Hahlmabrea
- Publisher: Sutton Hoo Games
- Publication date: 1991

= Hahlmabrea =

Hahlmabrea is a 1991 role-playing game published by Sutton Hoo Games.

==Contents==
Hahlmabrea is a game in which a swords and sorcery civilization is based on the early Dorian Greeks, Mesopotamians, and Egyptians.

==Publication history==
Shannon Appelcline noted that Dan Fox had designed a game originally called "Warriors, Witches and Wizards" and he came to Lion Rampant in 1989 looking for a publisher for his game in exchange for funding printers and computers for the struggling company and having it move to what he purported was his home in Georgia, but the company never published the game after the actual owner of the house evicted them; Hahlmabrea was ultimately self-published in 1991 by Sutton Hoo Games.
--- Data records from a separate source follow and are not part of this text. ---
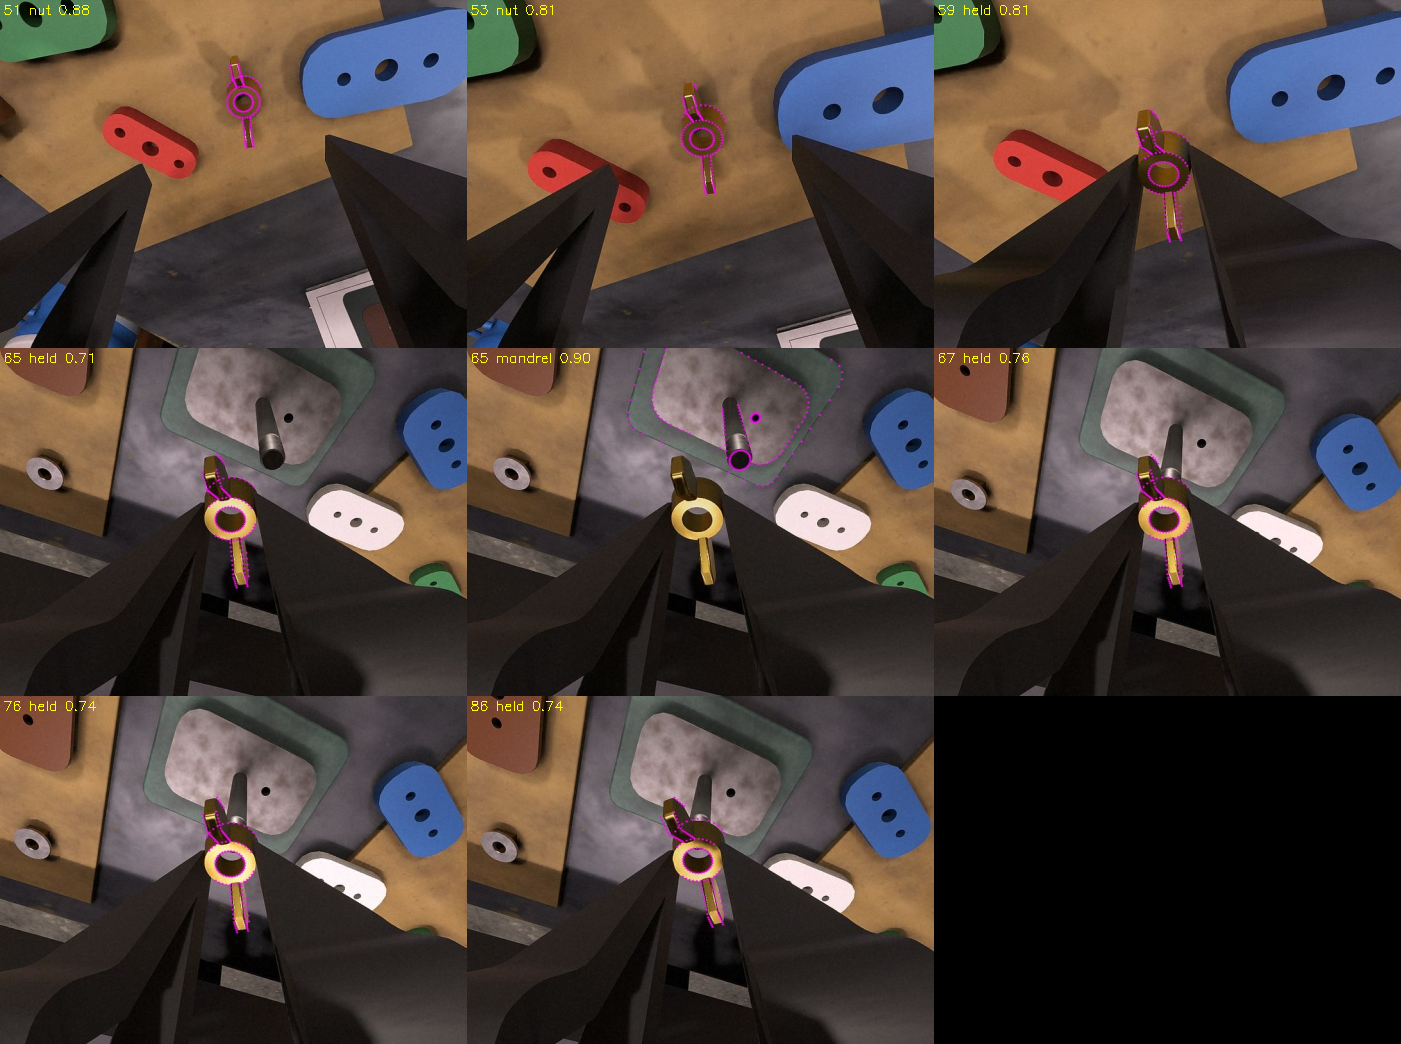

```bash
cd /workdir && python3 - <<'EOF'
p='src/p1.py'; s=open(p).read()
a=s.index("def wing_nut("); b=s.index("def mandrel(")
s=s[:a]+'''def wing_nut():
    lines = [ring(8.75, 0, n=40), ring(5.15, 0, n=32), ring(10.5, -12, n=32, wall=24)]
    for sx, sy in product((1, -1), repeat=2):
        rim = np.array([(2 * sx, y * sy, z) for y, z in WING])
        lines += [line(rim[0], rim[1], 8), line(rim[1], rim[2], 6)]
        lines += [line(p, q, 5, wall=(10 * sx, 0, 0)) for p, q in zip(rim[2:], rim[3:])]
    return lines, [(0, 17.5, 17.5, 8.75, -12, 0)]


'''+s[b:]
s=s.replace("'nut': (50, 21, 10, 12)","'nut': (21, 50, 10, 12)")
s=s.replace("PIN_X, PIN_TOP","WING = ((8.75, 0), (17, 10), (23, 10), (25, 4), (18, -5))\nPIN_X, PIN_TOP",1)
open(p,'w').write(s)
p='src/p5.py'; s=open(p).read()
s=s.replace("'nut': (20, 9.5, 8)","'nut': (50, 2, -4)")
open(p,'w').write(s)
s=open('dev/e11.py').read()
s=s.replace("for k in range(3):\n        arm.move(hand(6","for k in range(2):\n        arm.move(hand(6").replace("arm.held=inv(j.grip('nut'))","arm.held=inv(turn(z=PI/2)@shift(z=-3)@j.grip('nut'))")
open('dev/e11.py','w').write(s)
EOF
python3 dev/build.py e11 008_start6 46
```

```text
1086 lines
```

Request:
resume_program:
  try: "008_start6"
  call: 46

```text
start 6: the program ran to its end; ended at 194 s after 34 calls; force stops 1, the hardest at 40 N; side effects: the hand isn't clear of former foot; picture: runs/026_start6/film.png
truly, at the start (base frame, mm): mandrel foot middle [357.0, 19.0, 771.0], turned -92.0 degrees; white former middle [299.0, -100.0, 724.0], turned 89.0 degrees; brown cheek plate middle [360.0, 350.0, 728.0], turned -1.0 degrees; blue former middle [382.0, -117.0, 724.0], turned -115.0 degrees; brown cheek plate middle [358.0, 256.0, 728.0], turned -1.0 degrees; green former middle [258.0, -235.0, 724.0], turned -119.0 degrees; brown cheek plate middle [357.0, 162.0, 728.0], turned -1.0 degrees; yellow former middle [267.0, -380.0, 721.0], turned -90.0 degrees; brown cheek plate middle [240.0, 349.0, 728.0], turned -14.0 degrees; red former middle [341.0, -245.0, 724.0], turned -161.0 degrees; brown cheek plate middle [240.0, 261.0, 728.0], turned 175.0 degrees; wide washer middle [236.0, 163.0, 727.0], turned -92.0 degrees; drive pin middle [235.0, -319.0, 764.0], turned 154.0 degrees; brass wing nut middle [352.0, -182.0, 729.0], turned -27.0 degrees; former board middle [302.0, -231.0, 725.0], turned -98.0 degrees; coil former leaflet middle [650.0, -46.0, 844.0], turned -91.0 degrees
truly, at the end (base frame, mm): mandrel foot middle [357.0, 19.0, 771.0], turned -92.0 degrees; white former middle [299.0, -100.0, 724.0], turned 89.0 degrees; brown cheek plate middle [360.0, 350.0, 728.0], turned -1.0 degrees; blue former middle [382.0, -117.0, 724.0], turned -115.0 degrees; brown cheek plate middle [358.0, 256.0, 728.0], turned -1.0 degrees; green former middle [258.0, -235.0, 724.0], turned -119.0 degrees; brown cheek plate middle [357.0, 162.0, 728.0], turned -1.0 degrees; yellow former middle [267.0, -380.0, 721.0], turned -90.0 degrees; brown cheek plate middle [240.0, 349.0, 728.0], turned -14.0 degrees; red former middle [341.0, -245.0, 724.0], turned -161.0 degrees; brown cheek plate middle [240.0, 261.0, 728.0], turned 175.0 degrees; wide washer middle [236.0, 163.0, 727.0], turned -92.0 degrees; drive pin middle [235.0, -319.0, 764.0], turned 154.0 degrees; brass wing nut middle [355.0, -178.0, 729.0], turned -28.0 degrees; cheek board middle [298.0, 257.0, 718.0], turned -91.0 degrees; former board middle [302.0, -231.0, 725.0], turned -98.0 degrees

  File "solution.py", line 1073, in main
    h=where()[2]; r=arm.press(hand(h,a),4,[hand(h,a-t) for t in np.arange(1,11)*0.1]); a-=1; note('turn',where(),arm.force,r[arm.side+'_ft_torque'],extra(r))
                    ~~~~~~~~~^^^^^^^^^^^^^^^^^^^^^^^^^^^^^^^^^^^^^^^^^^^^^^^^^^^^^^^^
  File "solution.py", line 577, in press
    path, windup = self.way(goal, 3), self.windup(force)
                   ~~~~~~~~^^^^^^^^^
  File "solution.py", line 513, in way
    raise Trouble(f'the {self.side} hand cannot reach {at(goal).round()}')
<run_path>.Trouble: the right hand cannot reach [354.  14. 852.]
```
Ron Edwards identified Hahlmabrea as one of the "fantasy heartbreakers", or fantasy role-playing games designed without using any advancements in game design since Dungeons & Dragons was originally published. This was the first role-playing game publication from Sutton Hoo.

==Reception==
H. Paul Haigh reviewed Hahlmabrea in White Wolf #29 (Oct./Nov., 1991), rating it a 4 out of 5 and stated that "If you desire a good, self-supporting, easy-to-use, yet flexible game system that you can twist and mold, tour the land of Hahl."